タイトル:逆転のトライアングル Triangle of sadness 2022年
監督:リューベン・オストルンド

「フレンチアルプスで起きたこと」と「ザ・スクエア 思いやりの聖域」での倫理観の揺さぶりをかけながら、シニカルなユーモアで包み込むリューベン・オストルンドの新作「逆転のトライアングル」。本作は今まで以上にシニカルかつ突き抜けたユーモア満載の作品に仕上がっている。できる事なら人が多く入っている映画館で、同じ笑いを楽しむべき一本だと思う。こういう映画こそ映画館の空間の中で観るべき。
監督のインタビューによると原題の”悲しみのトライアングル”は、美容業界で使われる言葉で眉間にできる皺を意味する。冒頭のモデルオーディションのシーンでも分かる様に、無表情のハイブランドモデルと笑顔のファストファッションブランドの対比が社会の格差を表している。
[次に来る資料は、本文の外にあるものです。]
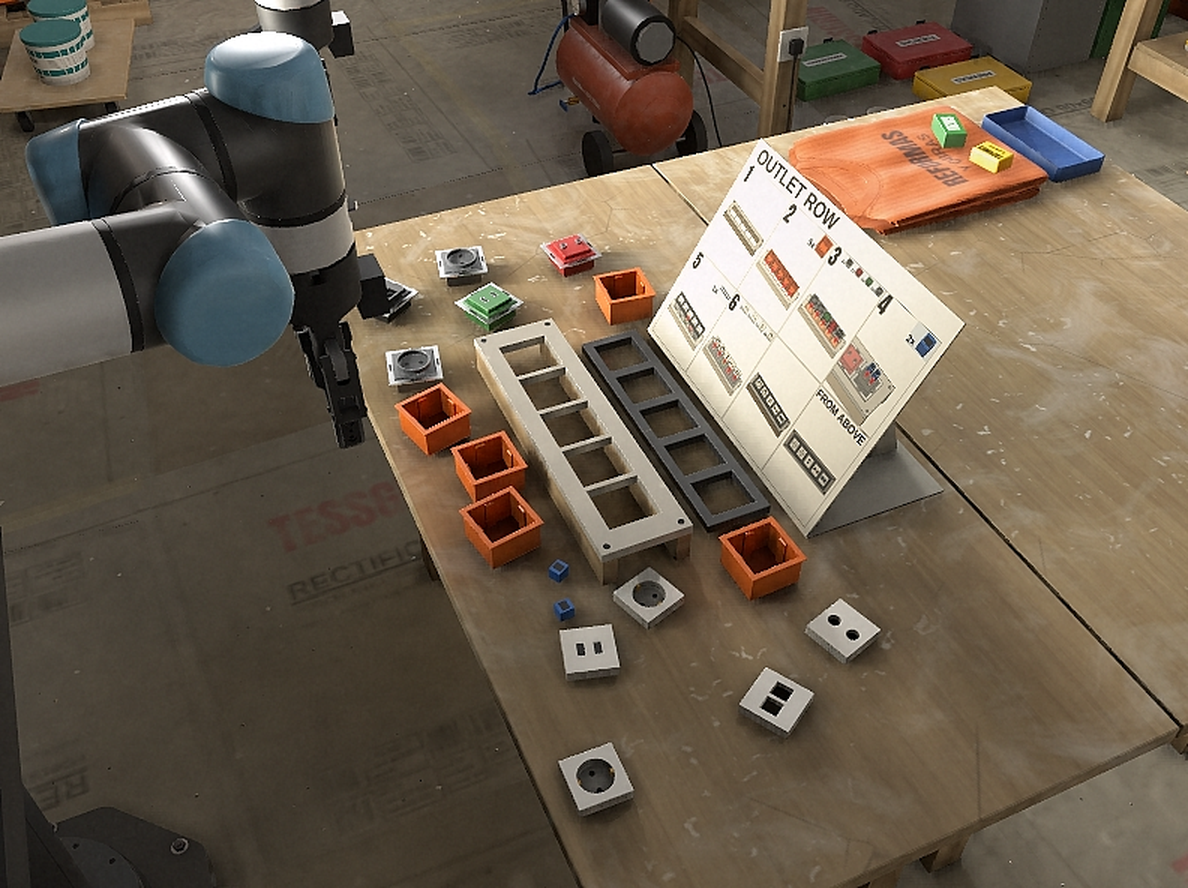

ヤヤとカールのレストランの支払いの揉め事にある様に、モデル業界は男女で稼ぐ額が大きく異なり、女性モデルは男性モデルに対して一つ桁が違う格差が生まれる。映画の中で常に付きまとうのが、格差や社会的な立場によるヒエラルキーで、富豪を乗せる豪華絢爛なクルーズ船の人々と、接客をする白人たち、甲板の清掃をするブルーカラーと有色人種の対比がまざまざと描かれる。好き勝手に楽しむ船長と富豪たちとは対象的に、後片付けをする清掃員の隷属的な立場。コミュニズムとキャピタリズムで何故か打ち解ける船長(マルクスとチョムスキーを愛する役は名優ウディ・ハレルソン)とロシアの富豪の無茶苦茶な関係など、とにかくしっちゃかめっちゃか。柔和かと思いきや武器の輸出で儲けたイギリス人老夫婦の下りは笑わせてくれる。物々しく銃を構えた船員がいる事が、その後の出来事を予兆させる。とにかく脚本が秀逸で、言葉で説明せずともその後に起きる事をしっかり予兆させておいて、しっかりその通りに物事が進む。
そして島に流れ着いた先にある社会構造の転覆した関係性は、痛烈な社会批判に仕上がっている。自然を生き抜くのは火を起こし、狩りができる能力をもつ人間であり、ソーシャルの中で生き抜くためにはヒエラルキーの中で生きるしか方法は無い。全てが翻る時、恐ろしいほど個人の能力が試される。男女関係なく能力で資本を勝ち取れるかという、原始的な社会の構造に立ち返った時、どの様に立ち回れるかで立場が変化する。しかし、そのドラスティックな関係がもとに戻る時、人はどの様な行動に出るのだろう。コミュニズムからキャピタリズムへと戻る時に、無情なまでに一時的な関係は脆くも崩れ去っていく。社会を捨てその場に留まるのか、社会へと戻っていくのかの余韻が残される。社会という幻想を痛々しいまでに突きつける所に本作のラディカルなテーマがある様に感じられる。